School's new section includes classrooms, an art and IT room, as well as a design and technology area

New wing at JCoSS being opened by Lloyd and Sarah Dorfman

It’s a look you don’t often see on the faces of donors to a new project — envy. But almost without exception, the adults filing past the state-of-the-art classrooms in the newly-opened Dorfman Wing at JCoSS school were wearing that expression.

As Dame Gail Ronson put it: “This is just fantastic”. She and her husband Gerald, the president of JCoSS, were among a core group of donors, governors and trustees invited to celebrate the opening of the new wing, whose principal benefactors are the businessman Lloyd Dorfman and his wife Sarah.

The wing offers new classrooms plus a dedicated art room, an IT (information technology) room, and a DT, or design technology area.

If the adults were in any doubt about the added extra which the new wing brings to the 1200 pupils at JCoSS, the school’s head girl and head boy, Ruth Launer and Samuel Danker, made sure how much it was appreciated.

Both students spoke warmly about their time at the school and the opportunities it had opened up in continuing their education. “Not many schools can boast that their students are excited to come to school every day”, said Ruth Launer — but the breadth of facilities on offer at JCoSS, which opened seven years ago, must contribute to that.

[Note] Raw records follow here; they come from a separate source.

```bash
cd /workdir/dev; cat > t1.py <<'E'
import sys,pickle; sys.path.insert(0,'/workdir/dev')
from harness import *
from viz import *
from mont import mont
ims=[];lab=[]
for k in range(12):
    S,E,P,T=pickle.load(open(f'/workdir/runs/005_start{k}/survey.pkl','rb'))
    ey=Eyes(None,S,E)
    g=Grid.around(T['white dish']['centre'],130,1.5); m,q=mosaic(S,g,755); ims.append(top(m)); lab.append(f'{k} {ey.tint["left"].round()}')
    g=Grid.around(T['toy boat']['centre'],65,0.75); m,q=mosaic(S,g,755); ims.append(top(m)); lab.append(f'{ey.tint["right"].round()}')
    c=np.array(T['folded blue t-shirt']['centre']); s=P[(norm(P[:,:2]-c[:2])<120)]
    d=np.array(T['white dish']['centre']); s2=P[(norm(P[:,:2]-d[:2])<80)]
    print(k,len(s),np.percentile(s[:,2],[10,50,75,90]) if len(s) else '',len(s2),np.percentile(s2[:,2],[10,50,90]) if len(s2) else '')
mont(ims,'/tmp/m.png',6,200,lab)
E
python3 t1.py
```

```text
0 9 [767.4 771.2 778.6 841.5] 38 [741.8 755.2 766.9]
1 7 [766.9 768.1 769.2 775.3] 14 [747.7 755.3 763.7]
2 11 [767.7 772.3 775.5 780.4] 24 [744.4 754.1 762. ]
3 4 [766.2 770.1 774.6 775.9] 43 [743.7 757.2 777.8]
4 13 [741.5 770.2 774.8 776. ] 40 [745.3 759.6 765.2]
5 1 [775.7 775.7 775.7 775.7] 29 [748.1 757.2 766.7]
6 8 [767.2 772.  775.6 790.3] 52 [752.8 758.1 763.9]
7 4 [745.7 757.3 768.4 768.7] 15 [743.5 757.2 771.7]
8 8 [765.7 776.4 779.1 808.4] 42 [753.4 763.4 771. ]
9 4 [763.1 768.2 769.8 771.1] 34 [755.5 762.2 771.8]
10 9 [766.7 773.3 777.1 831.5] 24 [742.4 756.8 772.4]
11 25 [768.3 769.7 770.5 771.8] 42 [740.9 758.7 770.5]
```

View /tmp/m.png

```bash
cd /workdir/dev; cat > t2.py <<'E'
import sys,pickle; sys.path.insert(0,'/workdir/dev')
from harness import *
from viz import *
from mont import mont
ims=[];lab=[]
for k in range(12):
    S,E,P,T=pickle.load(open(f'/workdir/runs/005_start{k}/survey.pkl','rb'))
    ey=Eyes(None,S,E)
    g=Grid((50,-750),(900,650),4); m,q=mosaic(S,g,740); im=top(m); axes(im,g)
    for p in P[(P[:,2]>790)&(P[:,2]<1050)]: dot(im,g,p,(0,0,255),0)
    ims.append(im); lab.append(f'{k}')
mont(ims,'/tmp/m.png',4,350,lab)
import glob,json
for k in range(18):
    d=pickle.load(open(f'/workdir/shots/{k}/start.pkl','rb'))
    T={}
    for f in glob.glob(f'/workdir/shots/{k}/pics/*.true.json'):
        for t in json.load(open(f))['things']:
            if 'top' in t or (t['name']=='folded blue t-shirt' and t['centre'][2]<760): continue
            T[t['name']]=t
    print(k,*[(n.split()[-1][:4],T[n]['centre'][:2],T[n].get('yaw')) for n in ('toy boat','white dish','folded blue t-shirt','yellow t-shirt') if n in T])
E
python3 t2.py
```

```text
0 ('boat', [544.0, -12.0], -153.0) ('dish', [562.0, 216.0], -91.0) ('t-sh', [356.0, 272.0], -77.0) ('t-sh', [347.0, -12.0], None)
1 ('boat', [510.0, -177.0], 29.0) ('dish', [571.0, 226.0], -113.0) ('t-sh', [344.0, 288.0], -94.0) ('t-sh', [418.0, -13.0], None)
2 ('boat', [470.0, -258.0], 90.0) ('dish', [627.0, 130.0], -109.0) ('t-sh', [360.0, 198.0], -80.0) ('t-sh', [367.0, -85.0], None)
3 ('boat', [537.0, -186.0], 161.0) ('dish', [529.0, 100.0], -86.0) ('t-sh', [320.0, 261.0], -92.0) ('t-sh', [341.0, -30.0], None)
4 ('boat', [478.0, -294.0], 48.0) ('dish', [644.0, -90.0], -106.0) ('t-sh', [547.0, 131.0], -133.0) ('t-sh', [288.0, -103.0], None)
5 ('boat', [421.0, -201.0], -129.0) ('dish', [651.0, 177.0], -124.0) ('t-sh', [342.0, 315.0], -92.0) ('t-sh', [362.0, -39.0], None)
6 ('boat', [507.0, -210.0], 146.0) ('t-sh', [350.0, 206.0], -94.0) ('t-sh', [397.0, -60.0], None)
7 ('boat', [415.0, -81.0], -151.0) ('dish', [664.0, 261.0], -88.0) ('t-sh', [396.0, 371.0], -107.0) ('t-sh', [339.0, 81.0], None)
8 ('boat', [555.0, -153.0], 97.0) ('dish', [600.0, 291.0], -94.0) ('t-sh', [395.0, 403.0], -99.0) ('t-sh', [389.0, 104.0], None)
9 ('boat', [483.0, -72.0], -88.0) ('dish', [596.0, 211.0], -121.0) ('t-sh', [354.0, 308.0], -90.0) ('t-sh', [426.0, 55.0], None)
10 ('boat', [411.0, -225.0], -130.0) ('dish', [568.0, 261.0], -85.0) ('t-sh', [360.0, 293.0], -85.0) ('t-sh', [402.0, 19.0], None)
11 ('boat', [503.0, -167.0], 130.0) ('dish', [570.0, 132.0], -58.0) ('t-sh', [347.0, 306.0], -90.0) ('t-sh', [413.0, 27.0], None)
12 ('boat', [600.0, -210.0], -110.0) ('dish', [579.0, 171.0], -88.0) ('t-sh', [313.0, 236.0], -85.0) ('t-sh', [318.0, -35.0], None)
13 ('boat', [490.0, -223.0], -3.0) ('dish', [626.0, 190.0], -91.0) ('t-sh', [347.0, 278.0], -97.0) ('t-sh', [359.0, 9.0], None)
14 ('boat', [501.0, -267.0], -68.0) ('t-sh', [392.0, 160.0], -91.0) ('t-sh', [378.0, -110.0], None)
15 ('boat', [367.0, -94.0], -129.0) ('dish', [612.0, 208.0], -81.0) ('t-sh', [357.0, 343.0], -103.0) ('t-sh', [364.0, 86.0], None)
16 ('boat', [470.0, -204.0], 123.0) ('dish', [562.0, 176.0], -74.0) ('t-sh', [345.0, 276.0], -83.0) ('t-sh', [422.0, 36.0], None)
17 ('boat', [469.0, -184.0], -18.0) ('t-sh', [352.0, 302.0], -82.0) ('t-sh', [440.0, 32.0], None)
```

Gerald Ronson spoke of the initial struggles in trying to launch JCoSS. “We were told what it should and shouldn’t become. Now it is the most oversubscribed Jewish secondary school in the country”. It offered “an excellent and inclusive education” with opportunities both for the clever student and for those with special needs, Orthodox or Progressive, observant or non-observant. “We are building the community of the future”, Mr Ronson declared.

From left to right : Alan Goldman, Jonathan Fingerhut, Patrick Moriarty, Lloyd Dorfman CBE, Harvey Soning and Michael Phillips

For Lloyd Dorfman, “a cross-community anything is really good news”. Anglo-Jewry was small enough without divisions, he said, so he was very happy to support JCoSS, and said that he was “pleased and proud” to have been involved in helping to finance the new wing.

Lloyd Dorfman said: “My family and I are delighted to continue our association with the school through the new Dorfman wing. Back in 2006, we were amongst a handful of donors to be early backers of the school. We have continued to support the school, and honoured to have a new wing named after our family. The school has outstanding leadership, an important cross-communal outlook and an impressive group of students. It is a privilege and a pleasure for us to be involved.”